Edvard Munch - "Weeping Nude" (1919)
for, dear God,
we too are down here
in such darkness.
— Mary Oliver, from "Evening Star"
Rachel's Song, by Julianna Barwick and Mary Lattimore

Finished my shawl overnight. I stayed up way too late, but I wanted to complete it. I like the colors! They remind me of a unicorn or a little girl's birthday cake. It's hard to believe this shawl is made of thousands of stitches created by my own hands.
"Your Phone Isn’t a Drug. It’s a Portal to the Otherworld"
"Adapting begins with seeing the internet for what it actually is — not a drug, nor a set of behaviors, but a place we travel to, with its own geography and customs. It’s not a physical place, but it’s no less real. Anyone who came of age online knows the feeling of crossing that threshold: When you log on, time runs differently, the body slips away, and, as one early inhabitant put it, “the selves that don’t have bodies” step forward.
Our earliest language about the internet seemed to understand its nature best. The central question of cyberspace has always been one of navigation. How do we move through this world while remaining human? What do we bring back from our travels? What bargains do we strike unknowingly? And how do we step back into the world of bodies when part of us would rather remain online?"*******
"The internet is a place crowded with uncanny entities and enchantments. Sometimes these enchantments reach back into our physical world. If we hope to travel wisely, the old instructions still apply: mark the threshold, remember that time moves differently there and know that every gift from the otherworld carries a price.
Above all, keep part of yourself rooted in the real world — grounded, embodied and tethered to other people."
I find this article fascinating and thought-provoking. Maybe because, for a long time now, I've grappled with the slipperiness and destabilization of the internet and what it's doing not only to my life but to all of our lives. And yet the internet itself is so vast that we are not all experiencing the same terrain when we log on to it. It doesn't offer one portal to one world but infinite portals to multitudinous worlds, each filled with tantalizing experiences that reality cannot provide.
I like the article's reframing of internet usage from addiction to enchantment. When I finally left Instagram in December 2025, I described it as breaking a spell, leaving a trance-like state, no longer being hypnotized by the amorphous world on my screen.

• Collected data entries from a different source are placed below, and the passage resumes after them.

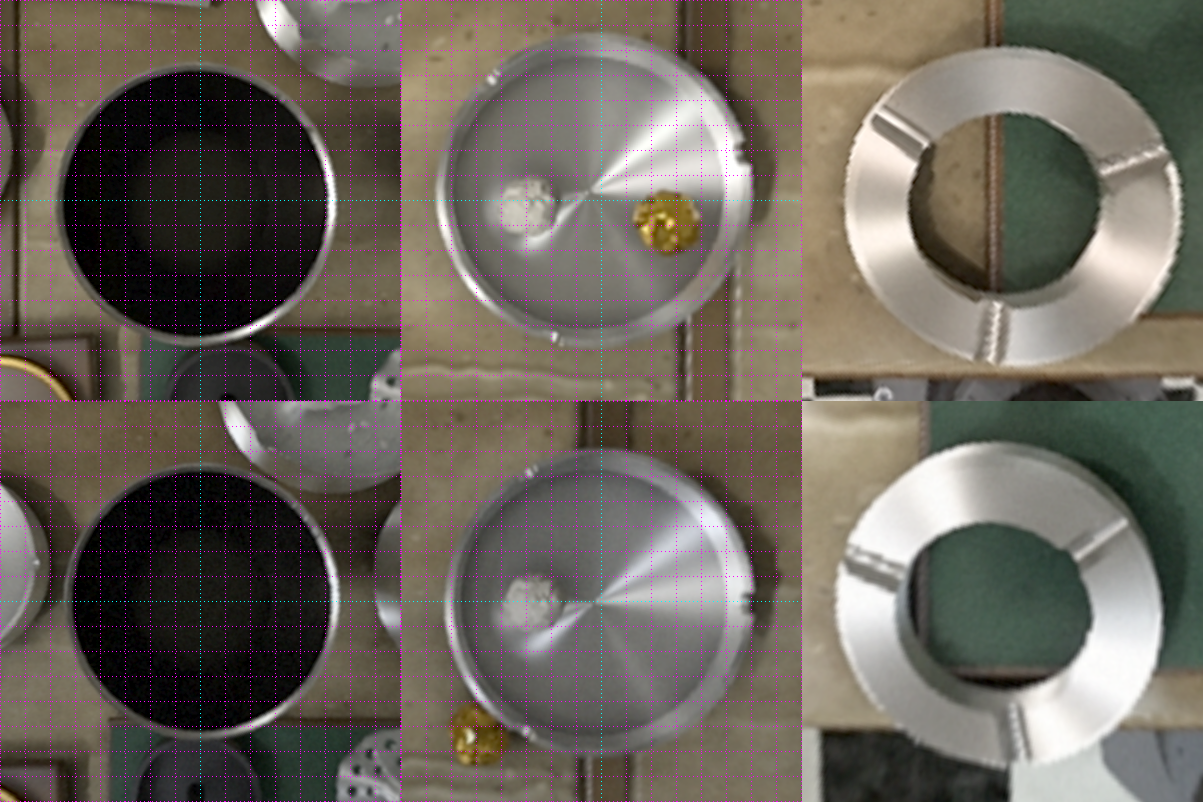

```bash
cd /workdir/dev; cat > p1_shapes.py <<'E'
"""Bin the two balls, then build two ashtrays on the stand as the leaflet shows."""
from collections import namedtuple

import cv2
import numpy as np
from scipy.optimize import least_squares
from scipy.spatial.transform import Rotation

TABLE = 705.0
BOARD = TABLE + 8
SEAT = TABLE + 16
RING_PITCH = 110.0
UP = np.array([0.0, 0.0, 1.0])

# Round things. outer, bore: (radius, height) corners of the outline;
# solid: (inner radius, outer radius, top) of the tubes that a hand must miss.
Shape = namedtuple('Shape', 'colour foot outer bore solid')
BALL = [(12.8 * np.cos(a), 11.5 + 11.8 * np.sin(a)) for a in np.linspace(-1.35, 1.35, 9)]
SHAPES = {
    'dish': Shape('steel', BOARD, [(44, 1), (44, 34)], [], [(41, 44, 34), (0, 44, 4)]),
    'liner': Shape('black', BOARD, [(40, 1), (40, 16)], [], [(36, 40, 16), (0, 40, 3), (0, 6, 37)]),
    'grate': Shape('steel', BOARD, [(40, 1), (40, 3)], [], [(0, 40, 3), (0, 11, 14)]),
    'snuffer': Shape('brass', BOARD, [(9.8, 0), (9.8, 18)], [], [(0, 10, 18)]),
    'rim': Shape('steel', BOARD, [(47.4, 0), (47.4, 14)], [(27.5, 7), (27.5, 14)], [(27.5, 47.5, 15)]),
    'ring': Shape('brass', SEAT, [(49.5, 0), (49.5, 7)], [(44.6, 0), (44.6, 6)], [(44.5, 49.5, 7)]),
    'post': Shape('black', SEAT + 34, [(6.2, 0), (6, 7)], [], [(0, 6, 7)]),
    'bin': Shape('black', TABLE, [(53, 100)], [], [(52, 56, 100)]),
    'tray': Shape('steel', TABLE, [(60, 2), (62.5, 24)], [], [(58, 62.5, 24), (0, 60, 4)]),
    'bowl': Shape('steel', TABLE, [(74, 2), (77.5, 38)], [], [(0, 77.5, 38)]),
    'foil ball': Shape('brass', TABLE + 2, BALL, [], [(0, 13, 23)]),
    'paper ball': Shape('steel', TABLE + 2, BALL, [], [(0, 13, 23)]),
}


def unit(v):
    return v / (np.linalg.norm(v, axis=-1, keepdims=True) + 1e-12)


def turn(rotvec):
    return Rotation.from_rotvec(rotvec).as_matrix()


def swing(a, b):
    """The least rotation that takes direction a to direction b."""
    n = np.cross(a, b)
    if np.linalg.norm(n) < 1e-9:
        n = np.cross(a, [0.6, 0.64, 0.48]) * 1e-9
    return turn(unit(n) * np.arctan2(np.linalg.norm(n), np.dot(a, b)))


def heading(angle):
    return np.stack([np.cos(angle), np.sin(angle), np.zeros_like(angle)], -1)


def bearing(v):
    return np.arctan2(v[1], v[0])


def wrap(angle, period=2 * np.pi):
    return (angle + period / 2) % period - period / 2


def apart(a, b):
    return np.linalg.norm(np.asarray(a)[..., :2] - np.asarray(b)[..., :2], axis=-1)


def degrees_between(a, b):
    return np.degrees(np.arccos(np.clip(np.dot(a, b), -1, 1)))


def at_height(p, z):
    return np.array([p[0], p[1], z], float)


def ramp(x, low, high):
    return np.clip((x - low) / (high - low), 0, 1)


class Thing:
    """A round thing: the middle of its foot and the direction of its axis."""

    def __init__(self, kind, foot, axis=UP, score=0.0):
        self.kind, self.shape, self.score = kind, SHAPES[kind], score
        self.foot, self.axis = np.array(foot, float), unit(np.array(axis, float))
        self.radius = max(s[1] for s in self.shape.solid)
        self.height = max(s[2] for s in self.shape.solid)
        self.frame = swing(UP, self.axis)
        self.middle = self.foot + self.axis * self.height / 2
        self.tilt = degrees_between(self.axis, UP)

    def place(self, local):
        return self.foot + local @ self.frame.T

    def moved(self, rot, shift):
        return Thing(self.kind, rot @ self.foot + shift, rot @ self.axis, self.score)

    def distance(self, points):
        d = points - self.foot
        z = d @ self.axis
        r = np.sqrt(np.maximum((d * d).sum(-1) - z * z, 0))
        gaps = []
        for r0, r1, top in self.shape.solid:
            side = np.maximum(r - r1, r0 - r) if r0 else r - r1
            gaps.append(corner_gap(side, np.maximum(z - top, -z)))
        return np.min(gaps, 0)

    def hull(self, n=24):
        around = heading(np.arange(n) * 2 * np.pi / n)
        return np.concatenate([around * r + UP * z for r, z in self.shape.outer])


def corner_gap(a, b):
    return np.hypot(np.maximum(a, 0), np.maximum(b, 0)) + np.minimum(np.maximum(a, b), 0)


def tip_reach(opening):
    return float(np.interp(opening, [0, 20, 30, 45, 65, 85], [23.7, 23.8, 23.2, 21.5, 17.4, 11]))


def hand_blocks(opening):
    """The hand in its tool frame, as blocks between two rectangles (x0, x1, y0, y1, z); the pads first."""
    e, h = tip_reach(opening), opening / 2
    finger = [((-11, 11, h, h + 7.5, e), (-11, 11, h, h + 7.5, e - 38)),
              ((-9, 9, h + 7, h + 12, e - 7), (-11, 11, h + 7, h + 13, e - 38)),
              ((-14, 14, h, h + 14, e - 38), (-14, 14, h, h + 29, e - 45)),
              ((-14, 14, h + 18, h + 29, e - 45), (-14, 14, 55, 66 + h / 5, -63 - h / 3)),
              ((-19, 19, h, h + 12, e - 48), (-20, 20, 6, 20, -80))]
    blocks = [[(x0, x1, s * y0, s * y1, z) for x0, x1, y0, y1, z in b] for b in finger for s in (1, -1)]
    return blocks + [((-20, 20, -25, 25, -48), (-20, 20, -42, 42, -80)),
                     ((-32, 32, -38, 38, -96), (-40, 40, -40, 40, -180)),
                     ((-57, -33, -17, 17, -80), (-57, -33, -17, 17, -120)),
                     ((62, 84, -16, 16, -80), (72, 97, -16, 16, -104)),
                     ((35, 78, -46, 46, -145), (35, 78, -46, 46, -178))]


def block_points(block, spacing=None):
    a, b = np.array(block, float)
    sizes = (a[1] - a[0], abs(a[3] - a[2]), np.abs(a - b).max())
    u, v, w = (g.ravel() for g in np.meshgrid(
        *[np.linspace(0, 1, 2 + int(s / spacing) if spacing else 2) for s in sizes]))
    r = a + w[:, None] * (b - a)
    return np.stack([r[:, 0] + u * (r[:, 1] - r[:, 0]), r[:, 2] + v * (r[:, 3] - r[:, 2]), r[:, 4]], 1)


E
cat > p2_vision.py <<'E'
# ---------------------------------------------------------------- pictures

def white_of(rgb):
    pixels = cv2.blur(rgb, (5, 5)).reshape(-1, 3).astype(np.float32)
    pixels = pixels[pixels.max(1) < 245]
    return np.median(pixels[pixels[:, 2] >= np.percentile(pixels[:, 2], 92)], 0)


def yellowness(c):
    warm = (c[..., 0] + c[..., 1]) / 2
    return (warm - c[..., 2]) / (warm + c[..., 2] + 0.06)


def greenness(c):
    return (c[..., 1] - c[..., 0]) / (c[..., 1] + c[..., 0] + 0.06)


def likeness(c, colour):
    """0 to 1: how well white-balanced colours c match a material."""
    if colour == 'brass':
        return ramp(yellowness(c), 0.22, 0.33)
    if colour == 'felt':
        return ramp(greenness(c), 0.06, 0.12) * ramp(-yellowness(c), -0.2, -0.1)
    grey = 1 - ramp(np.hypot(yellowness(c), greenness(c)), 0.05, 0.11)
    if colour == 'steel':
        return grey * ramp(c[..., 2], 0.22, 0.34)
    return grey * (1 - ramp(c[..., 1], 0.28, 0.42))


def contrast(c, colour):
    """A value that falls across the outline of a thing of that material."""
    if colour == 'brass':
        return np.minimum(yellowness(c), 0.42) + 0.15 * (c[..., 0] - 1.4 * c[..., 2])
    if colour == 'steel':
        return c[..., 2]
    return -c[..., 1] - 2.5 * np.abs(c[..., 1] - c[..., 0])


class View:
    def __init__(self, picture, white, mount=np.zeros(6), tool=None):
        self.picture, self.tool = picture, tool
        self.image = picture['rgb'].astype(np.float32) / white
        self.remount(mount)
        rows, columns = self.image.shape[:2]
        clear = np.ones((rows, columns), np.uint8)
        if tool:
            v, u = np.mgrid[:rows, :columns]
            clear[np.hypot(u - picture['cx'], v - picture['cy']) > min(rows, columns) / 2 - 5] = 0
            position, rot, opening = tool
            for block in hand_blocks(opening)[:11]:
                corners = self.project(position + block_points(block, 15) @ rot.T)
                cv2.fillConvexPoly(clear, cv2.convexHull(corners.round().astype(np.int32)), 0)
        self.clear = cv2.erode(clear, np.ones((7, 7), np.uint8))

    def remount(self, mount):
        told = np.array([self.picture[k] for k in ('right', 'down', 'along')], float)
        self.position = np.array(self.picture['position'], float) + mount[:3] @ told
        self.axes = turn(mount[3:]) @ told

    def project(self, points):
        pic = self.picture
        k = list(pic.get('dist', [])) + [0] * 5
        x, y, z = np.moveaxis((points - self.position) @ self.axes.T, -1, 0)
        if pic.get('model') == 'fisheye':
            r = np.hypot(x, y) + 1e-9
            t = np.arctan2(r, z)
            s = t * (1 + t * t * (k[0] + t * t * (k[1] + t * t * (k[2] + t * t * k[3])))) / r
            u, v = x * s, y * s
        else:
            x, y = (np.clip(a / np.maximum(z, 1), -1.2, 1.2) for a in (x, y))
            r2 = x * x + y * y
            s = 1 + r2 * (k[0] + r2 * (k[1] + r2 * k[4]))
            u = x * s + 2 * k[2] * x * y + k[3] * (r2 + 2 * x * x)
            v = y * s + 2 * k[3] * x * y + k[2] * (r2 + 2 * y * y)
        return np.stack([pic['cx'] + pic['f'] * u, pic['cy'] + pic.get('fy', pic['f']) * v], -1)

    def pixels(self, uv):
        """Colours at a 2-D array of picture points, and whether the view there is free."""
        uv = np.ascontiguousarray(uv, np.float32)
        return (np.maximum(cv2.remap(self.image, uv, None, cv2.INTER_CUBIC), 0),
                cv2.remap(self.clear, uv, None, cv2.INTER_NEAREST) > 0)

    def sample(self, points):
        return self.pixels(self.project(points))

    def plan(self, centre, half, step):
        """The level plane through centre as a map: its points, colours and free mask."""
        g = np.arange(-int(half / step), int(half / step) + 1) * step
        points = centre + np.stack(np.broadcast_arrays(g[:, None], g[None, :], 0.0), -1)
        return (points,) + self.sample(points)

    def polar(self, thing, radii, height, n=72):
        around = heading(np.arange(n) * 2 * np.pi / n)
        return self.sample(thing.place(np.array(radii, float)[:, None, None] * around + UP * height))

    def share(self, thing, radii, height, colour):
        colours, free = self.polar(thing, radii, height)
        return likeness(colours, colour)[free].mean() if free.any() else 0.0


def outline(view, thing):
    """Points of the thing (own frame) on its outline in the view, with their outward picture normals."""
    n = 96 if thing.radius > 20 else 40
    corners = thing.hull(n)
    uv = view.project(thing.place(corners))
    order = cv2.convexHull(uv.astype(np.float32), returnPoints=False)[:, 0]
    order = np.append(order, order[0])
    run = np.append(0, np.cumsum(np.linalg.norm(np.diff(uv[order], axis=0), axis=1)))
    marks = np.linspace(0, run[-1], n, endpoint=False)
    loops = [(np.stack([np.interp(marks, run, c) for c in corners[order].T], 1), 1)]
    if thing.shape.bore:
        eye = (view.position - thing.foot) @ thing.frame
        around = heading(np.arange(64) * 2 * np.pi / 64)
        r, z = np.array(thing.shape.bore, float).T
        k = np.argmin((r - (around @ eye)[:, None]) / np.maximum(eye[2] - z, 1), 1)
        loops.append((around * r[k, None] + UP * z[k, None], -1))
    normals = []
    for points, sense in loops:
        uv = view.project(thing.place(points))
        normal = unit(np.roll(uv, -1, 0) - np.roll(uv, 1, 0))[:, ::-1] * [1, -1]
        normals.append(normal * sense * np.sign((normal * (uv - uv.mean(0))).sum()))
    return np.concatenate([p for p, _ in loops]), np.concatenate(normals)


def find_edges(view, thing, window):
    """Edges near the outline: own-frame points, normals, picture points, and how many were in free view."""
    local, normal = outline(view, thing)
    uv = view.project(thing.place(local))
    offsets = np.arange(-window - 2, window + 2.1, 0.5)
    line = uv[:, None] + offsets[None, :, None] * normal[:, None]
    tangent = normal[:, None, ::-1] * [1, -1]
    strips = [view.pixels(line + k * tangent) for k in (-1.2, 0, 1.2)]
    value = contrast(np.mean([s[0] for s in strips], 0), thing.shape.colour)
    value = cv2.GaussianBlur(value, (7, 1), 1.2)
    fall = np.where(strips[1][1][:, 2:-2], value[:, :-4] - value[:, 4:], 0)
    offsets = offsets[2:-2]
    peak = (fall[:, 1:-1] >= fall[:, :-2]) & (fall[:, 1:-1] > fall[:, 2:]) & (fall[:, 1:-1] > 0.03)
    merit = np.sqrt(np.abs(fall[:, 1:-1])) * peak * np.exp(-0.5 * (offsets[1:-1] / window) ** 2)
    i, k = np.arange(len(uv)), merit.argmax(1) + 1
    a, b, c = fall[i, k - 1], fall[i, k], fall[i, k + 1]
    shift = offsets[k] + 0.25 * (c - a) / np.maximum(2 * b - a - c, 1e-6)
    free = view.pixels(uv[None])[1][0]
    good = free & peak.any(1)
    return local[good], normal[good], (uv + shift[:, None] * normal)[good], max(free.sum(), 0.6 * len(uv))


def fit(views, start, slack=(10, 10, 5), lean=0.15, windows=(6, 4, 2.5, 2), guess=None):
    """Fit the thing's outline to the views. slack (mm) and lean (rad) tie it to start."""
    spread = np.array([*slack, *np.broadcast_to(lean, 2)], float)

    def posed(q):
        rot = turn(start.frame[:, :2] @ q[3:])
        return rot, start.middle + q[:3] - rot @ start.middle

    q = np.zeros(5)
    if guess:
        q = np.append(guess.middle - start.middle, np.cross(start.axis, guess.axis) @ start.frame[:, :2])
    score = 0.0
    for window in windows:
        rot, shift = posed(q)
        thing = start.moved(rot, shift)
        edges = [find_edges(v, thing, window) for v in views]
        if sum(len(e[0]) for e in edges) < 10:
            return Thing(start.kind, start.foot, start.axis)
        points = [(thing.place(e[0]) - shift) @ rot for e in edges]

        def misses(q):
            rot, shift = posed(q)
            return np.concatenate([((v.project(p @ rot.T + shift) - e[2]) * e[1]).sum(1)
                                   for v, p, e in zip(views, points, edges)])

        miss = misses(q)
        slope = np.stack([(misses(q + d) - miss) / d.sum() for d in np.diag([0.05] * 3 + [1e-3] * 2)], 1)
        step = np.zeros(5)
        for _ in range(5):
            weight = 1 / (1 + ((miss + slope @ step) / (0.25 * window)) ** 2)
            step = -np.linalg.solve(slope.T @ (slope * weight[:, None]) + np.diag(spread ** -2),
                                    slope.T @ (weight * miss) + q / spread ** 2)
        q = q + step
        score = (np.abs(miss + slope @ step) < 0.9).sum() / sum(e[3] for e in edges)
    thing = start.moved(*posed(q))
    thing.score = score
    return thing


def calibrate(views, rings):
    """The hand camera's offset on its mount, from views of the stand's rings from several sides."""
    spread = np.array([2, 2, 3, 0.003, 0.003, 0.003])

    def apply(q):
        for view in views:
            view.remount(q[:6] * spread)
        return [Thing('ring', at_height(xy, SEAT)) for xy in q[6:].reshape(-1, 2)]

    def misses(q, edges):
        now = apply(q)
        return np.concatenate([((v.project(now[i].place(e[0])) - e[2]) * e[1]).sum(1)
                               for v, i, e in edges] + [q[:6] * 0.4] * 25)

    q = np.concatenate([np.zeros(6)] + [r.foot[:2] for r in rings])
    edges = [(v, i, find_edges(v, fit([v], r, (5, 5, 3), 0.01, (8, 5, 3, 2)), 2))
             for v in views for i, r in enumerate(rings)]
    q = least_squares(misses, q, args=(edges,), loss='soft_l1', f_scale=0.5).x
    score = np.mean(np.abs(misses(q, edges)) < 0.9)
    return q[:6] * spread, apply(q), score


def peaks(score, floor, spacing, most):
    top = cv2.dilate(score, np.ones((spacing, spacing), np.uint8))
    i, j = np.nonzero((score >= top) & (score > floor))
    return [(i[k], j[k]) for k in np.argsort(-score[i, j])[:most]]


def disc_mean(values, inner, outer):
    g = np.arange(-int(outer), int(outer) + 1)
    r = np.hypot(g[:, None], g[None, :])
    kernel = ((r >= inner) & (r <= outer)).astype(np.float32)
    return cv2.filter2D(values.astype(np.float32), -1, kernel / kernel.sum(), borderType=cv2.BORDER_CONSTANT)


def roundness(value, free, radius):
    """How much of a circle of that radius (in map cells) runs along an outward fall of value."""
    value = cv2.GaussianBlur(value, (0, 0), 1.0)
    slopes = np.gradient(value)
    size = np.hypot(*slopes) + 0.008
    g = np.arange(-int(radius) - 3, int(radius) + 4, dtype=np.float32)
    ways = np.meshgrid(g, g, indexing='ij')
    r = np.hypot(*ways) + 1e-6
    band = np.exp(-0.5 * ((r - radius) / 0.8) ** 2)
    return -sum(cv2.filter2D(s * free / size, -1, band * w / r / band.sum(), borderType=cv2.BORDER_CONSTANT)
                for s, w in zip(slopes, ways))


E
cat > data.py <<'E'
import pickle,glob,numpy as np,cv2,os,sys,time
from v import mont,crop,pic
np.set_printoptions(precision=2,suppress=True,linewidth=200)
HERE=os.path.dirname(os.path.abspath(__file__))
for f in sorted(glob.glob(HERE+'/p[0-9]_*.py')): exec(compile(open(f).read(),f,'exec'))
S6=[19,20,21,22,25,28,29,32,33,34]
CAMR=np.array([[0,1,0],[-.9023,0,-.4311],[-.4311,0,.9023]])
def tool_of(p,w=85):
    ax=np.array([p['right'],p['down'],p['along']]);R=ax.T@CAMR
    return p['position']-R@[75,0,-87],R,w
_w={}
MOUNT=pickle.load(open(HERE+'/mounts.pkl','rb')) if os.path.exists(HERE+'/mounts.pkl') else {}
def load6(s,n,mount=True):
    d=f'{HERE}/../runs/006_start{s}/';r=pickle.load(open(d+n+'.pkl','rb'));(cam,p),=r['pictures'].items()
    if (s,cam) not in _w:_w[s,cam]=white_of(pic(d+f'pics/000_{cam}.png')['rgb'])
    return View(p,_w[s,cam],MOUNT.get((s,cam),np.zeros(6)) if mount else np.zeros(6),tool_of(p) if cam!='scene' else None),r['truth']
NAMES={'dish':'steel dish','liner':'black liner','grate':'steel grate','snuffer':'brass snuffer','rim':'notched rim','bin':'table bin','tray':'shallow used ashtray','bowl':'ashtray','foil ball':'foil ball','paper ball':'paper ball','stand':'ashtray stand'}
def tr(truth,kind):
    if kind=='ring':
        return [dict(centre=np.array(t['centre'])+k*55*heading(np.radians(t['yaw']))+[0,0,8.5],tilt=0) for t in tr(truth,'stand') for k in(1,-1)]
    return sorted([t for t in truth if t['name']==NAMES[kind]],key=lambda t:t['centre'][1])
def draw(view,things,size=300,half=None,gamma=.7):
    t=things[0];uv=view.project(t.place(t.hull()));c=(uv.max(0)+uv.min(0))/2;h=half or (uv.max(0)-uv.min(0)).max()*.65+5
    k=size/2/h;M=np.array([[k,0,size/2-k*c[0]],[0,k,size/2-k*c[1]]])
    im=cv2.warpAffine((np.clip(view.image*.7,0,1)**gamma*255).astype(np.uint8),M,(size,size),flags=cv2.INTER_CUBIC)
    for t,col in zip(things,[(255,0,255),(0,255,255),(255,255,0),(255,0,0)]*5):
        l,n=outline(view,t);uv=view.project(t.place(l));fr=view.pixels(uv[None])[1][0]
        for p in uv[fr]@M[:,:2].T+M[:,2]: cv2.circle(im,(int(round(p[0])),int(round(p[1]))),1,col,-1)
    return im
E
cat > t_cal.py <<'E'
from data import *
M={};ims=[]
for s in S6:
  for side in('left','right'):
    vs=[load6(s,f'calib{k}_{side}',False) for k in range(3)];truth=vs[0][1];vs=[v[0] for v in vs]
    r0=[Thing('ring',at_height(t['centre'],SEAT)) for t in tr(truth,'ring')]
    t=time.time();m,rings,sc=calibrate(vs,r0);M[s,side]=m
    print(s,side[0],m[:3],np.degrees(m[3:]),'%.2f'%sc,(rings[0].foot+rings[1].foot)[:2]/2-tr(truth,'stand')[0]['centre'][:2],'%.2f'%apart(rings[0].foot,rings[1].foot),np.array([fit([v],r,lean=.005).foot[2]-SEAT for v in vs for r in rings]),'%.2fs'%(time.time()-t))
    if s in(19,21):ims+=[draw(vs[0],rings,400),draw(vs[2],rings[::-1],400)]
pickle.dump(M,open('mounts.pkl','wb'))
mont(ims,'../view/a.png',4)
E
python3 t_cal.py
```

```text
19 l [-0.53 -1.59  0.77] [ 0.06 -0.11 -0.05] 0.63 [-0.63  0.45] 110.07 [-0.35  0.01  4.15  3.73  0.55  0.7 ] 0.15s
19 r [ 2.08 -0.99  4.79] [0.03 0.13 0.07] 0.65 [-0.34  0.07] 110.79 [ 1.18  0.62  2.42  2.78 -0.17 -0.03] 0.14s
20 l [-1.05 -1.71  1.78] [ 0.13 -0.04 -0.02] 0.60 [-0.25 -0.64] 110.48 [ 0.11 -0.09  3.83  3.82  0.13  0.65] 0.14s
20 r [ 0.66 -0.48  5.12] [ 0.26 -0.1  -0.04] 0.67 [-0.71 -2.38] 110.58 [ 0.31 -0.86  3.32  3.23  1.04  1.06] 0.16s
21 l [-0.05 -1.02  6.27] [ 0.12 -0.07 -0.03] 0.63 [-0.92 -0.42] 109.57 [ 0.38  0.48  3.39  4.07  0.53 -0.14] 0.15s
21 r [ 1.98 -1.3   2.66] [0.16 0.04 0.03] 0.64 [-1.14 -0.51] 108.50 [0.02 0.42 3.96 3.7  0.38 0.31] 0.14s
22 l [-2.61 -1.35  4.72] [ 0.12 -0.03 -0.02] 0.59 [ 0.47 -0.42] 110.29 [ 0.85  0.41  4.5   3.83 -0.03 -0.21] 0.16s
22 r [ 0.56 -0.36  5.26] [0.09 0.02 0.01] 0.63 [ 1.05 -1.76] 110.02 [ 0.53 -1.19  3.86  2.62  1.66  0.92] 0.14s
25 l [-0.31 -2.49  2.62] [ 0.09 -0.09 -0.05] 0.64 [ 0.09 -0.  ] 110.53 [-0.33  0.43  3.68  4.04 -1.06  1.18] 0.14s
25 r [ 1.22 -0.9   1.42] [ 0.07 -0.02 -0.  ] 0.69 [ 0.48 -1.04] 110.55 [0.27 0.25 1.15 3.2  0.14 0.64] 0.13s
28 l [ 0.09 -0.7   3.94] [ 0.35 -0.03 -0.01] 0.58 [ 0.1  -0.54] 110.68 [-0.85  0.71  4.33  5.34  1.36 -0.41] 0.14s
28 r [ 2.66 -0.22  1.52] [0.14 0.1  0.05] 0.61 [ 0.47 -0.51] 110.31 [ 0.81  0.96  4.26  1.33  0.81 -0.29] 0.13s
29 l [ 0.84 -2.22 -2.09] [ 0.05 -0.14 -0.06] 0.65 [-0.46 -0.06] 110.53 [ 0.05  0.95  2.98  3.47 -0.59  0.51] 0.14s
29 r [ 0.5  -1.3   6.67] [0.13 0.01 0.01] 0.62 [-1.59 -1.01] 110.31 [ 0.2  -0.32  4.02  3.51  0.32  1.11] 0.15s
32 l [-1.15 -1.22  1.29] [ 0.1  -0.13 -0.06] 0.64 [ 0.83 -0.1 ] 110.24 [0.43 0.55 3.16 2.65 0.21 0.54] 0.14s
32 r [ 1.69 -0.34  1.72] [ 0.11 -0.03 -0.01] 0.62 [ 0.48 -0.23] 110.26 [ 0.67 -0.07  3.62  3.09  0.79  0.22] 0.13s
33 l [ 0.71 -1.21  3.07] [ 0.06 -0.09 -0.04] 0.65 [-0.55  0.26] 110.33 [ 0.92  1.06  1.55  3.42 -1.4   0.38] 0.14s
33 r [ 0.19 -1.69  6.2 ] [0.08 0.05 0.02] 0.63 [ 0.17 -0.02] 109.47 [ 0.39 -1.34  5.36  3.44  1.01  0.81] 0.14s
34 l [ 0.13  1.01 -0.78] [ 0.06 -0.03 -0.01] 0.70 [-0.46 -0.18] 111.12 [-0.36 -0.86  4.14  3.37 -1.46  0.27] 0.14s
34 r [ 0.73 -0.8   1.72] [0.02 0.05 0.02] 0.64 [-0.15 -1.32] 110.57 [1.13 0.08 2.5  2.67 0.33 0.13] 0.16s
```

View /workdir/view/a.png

For me, the most seductive thing about the internet has always been the disembodiment of it. I have always wanted to escape my body. I don't think I've lived a day on this earth in which I felt at home inside myself or felt seen by others. My body is large, it takes up space, it has been denigrated and judged, it has been used as justification for my own dehumanization.
When I got online around 2010 by joining Facebook, and later on Tumblr, I felt such a freedom. I could blog about my life and no one could see me. They could evaluate my worth based on something other than my weight. Maybe that's what made the podcast so seductive as well. It's why I avoided using a real profile picture for a long time and didn't want to post selfies. I intuitively knew that, once I was seen, I would be treated differently. And I was right.
The thing is, we can't ever truly escape the body. I thought I could go online and be someone else, or be more myself. I thought I could find visibility, connection, and all the things I lacked in my everyday life. But not only is the internet an "otherworld" or a "fairyland" as the article calls it, it's also a haunted space filled with phantoms and ghosts. It makes people disposable to one another. Nothing ever feels fully real. That's why you can't make a home in it.
I agree with the article that to navigate the "otherworld" of the internet means being an explorer who understands what is real and what is not, and it means leaving breadcrumbs for yourself so that you can find your way back home. Remember the tangible world. Remember the fragile, mortal body. Remember your true north.